London’s Conservative government has been threatening to rip up the protocol for months, raising the risk of a trade war with Europe at a time of soaring inflation and ringing alarm bells across Europe and in Washington.

Core problem

Brussels offered to ease customs checks in October last year, but British Foreign Secretary Liz Truss on Wednesday said this failed to address the core problem, “and in some cases would take us backward”.

“Prices have risen, trade is being badly disrupted, and the people of Northern Ireland are subject to different laws and taxes than those over the Irish Sea, which has left them without a (governing) executive and poses a threat to peace and stability, she said in a statement.

Truss said the government wanted a negotiated solution, but added we “will not shy away from taking action to stabilize the situation in Northern Ireland if solutions cannot be found”.

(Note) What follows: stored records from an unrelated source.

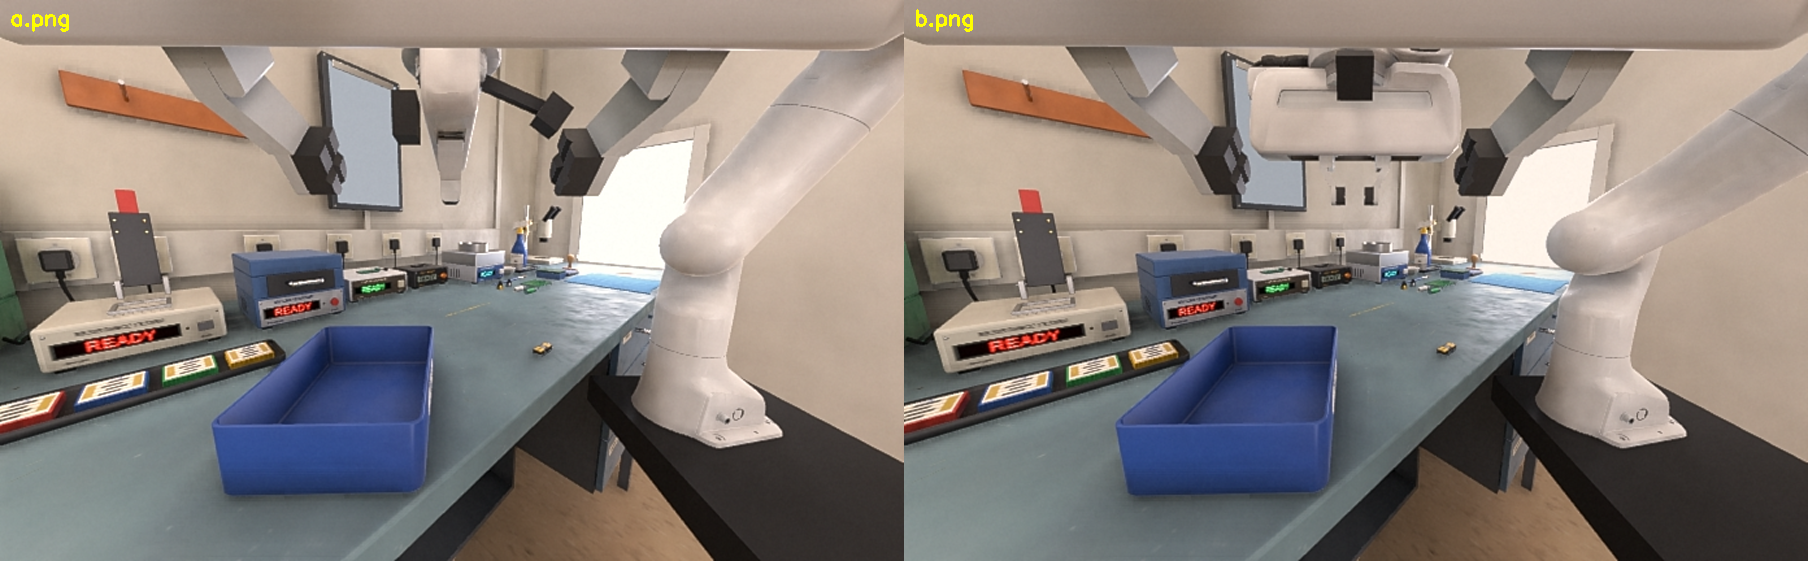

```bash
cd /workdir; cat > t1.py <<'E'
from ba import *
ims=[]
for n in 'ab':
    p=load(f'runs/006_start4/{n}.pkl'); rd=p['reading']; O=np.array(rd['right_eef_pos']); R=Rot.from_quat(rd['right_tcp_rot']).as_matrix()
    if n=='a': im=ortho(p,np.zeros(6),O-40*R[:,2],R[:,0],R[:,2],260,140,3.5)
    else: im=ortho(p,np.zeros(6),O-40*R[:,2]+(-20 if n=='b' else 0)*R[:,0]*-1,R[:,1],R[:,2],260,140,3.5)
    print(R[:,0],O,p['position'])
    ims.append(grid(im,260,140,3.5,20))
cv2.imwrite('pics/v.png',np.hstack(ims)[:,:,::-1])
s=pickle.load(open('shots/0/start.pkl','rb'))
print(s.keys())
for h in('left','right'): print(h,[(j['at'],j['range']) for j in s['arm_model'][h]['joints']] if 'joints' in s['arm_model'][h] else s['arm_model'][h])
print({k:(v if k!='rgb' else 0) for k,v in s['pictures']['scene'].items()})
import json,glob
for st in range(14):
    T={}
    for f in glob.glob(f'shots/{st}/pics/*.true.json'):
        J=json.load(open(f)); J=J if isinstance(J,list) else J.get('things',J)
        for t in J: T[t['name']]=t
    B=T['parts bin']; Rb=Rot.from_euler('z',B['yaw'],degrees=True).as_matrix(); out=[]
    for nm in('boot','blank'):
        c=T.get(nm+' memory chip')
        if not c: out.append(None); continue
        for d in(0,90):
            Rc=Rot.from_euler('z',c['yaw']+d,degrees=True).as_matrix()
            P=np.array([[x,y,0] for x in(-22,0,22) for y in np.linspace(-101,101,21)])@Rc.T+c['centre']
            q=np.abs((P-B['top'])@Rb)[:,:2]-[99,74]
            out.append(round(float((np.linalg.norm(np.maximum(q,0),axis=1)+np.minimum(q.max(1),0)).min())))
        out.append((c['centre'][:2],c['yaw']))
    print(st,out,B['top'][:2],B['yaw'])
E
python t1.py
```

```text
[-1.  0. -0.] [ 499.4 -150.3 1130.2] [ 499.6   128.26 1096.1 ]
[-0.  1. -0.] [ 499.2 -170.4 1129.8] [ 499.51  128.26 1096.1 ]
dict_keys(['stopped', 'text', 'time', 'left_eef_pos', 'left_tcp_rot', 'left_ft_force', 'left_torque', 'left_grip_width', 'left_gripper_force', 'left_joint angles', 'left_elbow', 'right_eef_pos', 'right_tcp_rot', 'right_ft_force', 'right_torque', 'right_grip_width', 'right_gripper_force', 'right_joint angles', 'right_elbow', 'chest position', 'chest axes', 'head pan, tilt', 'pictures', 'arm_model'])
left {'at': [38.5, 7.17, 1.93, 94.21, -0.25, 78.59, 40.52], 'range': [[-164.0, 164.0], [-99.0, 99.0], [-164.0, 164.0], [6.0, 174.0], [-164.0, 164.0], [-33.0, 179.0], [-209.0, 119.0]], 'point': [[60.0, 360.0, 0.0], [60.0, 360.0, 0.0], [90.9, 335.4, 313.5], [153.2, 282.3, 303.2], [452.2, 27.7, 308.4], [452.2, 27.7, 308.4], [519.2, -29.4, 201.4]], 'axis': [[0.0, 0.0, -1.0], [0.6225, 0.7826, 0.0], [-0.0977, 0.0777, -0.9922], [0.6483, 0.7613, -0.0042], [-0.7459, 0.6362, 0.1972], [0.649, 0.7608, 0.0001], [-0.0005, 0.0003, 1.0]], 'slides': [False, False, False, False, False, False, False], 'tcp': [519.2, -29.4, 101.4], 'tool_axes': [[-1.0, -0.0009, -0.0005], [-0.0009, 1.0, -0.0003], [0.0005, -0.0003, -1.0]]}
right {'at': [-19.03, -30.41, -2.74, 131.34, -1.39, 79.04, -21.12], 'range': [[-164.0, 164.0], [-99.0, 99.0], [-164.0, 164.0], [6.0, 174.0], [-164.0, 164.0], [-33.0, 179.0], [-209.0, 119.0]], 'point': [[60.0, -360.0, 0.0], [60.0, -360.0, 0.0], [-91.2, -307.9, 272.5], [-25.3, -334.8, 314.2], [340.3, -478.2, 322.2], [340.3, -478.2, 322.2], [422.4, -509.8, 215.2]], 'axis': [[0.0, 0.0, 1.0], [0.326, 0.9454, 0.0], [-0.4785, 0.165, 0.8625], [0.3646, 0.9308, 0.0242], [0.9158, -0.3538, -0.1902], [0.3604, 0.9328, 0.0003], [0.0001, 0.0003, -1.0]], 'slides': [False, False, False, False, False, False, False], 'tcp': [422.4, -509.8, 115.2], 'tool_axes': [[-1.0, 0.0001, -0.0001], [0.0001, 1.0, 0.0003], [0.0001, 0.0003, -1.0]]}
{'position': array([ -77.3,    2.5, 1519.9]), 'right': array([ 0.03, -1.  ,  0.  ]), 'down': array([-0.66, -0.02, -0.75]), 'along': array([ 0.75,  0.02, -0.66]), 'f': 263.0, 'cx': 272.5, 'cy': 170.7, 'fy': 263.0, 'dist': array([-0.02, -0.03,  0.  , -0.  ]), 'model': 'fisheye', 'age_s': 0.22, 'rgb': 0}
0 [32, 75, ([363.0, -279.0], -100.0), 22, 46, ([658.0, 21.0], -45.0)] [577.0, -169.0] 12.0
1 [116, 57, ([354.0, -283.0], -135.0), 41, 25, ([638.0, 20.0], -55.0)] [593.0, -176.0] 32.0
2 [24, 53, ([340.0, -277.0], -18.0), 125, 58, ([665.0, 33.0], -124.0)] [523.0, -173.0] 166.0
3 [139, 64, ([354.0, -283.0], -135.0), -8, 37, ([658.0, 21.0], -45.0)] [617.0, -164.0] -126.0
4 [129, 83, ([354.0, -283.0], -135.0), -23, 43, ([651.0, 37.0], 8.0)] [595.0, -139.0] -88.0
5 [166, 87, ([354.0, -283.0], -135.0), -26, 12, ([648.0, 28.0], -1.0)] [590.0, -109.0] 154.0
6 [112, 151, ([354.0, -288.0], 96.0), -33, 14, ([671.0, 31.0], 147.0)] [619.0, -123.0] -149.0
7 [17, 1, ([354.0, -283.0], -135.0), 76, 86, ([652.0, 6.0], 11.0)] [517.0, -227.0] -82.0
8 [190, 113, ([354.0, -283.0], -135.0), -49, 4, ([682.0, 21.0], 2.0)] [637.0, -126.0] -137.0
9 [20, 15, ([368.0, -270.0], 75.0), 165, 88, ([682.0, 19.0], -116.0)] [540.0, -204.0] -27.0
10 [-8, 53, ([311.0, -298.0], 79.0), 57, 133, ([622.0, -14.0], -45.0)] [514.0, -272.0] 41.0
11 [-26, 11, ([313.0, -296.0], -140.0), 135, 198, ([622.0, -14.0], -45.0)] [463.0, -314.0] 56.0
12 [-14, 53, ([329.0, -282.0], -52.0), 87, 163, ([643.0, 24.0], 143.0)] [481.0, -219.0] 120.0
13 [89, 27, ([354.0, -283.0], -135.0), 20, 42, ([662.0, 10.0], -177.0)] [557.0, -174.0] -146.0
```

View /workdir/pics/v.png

The Times newspaper reported that Prime Minister Boris Johnson’s government could legislate to ditch checks on goods and tell businesses in Northern Ireland to disregard EU rules.

The move to announce domestic legislation which would effectively disapply the protocol could come on Tuesday, a Conservative source said.

But not everyone in British governing circles will back such an approach, which could also take months to be passed by the lower and upper of houses parliament.

Simon Hoare, a Conservative lawmaker who chairs parliament’s Northern Ireland select committee, said, “No honorable country should act unilaterally within an agreement.”

Rarely used tool

Were the House of Lords to object to the legislation, the government could try to resort to the Parliament Acts, a rarely used device that solves disagreement between the lower and upper houses, to force it through.

Ireland, Germany and the EU leadership have urged the UK not to take matters into its own hands.

But elections in Northern Ireland last week added impetus and the UK says nothing must threaten a 1998 peace deal which largely ended the Irish decades of sectarian violence between nationalists and unionists.

Irish nationalist party Sinn Fein, which accepts the protocol given its goal of Irish unification, emerged as the largest party in the vote, while the Democratic Unionist Party (DUP), which fears losing ties with London, fell to second.

The DUP has now refused to form a new power-sharing administration unless the trading rules are overhauled.